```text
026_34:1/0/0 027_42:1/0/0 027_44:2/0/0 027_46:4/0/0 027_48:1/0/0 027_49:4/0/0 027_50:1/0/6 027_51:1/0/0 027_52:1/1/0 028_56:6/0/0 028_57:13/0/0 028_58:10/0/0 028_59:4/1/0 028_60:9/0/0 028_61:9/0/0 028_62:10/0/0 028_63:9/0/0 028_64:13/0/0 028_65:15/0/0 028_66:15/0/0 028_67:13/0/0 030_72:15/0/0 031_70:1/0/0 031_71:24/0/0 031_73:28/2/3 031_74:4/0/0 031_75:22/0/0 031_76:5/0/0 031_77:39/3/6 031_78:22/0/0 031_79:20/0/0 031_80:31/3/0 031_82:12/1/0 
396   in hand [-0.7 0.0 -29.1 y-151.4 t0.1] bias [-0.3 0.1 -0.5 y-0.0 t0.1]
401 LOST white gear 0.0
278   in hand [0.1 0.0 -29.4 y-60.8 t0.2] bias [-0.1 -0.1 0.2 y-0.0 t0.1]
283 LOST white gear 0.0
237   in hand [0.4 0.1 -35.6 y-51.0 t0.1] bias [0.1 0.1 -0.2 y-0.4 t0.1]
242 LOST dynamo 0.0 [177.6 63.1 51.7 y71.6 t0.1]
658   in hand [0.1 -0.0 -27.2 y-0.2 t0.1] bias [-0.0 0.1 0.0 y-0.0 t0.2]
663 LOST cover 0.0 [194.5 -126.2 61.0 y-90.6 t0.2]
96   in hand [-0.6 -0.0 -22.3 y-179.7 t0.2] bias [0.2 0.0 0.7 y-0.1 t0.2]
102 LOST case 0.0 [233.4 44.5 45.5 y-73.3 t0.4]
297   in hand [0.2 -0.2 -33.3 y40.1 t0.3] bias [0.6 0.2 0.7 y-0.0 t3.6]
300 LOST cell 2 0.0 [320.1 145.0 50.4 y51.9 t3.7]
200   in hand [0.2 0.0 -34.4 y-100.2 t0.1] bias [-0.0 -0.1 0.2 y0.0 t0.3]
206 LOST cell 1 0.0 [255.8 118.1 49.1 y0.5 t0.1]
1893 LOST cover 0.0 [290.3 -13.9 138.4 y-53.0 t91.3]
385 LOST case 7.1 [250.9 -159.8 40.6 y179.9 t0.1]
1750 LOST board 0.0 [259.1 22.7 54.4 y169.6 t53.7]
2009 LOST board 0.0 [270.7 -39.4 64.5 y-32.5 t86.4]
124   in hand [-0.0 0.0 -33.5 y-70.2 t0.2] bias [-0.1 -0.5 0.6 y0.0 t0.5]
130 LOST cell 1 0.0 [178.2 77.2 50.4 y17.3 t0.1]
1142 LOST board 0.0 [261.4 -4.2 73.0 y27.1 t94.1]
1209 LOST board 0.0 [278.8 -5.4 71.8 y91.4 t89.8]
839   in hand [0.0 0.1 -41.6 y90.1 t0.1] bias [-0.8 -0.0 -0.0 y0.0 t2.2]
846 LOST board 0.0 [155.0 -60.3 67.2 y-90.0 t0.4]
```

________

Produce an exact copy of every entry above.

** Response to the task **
```text
026_34:1/0/0 027_42:1/0/0 027_44:2/0/0 027_46:4/0/0 027_48:1/0/0 027_49:4/0/0 027_50:1/0/6 027_51:1/0/0 027_52:1/1/0 028_56:6/0/0 028_57:13/0/0 028_58:10/0/0 028_59:4/1/0 028_60:9/0/0 028_61:9/0/0 028_62:10/0/0 028_63:9/0/0 028_64:13/0/0 028_65:15/0/0 028_66:15/0/0 028_67:13/0/0 030_72:15/0/0 031_70:1/0/0 031_71:24/0/0 031_73:28/2/3 031_74:4/0/0 031_75:22/0/0 031_76:5/0/0 031_77:39/3/6 031_78:22/0/0 031_79:20/0/0 031_80:31/3/0 031_82:12/1/0 
396   in hand [-0.7 0.0 -29.1 y-151.4 t0.1] bias [-0.3 0.1 -0.5 y-0.0 t0.1]
401 LOST white gear 0.0
278   in hand [0.1 0.0 -29.4 y-60.8 t0.2] bias [-0.1 -0.1 0.2 y-0.0 t0.1]
283 LOST white gear 0.0
237   in hand [0.4 0.1 -35.6 y-51.0 t0.1] bias [0.1 0.1 -0.2 y-0.4 t0.1]
242 LOST dynamo 0.0 [177.6 63.1 51.7 y71.6 t0.1]
658   in hand [0.1 -0.0 -27.2 y-0.2 t0.1] bias [-0.0 0.1 0.0 y-0.0 t0.2]
663 LOST cover 0.0 [194.5 -126.2 61.0 y-90.6 t0.2]
96   in hand [-0.6 -0.0 -22.3 y-179.7 t0.2] bias [0.2 0.0 0.7 y-0.1 t0.2]
102 LOST case 0.0 [233.4 44.5 45.5 y-73.3 t0.4]
297   in hand [0.2 -0.2 -33.3 y40.1 t0.3] bias [0.6 0.2 0.7 y-0.0 t3.6]
300 LOST cell 2 0.0 [320.1 145.0 50.4 y51.9 t3.7]
200   in hand [0.2 0.0 -34.4 y-100.2 t0.1] bias [-0.0 -0.1 0.2 y0.0 t0.3]
206 LOST cell 1 0.0 [255.8 118.1 49.1 y0.5 t0.1]
1893 LOST cover 0.0 [290.3 -13.9 138.4 y-53.0 t91.3]
385 LOST case 7.1 [250.9 -159.8 40.6 y179.9 t0.1]
1750 LOST board 0.0 [259.1 22.7 54.4 y169.6 t53.7]
2009 LOST board 0.0 [270.7 -39.4 64.5 y-32.5 t86.4]
124   in hand [-0.0 0.0 -33.5 y-70.2 t0.2] bias [-0.1 -0.5 0.6 y0.0 t0.5]
130 LOST cell 1 0.0 [178.2 77.2 50.4 y17.3 t0.1]
1142 LOST board 0.0 [261.4 -4.2 73.0 y27.1 t94.1]
1209 LOST board 0.0 [278.8 -5.4 71.8 y91.4 t89.8]
839   in hand [0.0 0.1 -41.6 y90.1 t0.1] bias [-0.8 -0.0 -0.0 y0.0 t2.2]
846 LOST board 0.0 [155.0 -60.3 67.2 y-90.0 t0.4]
```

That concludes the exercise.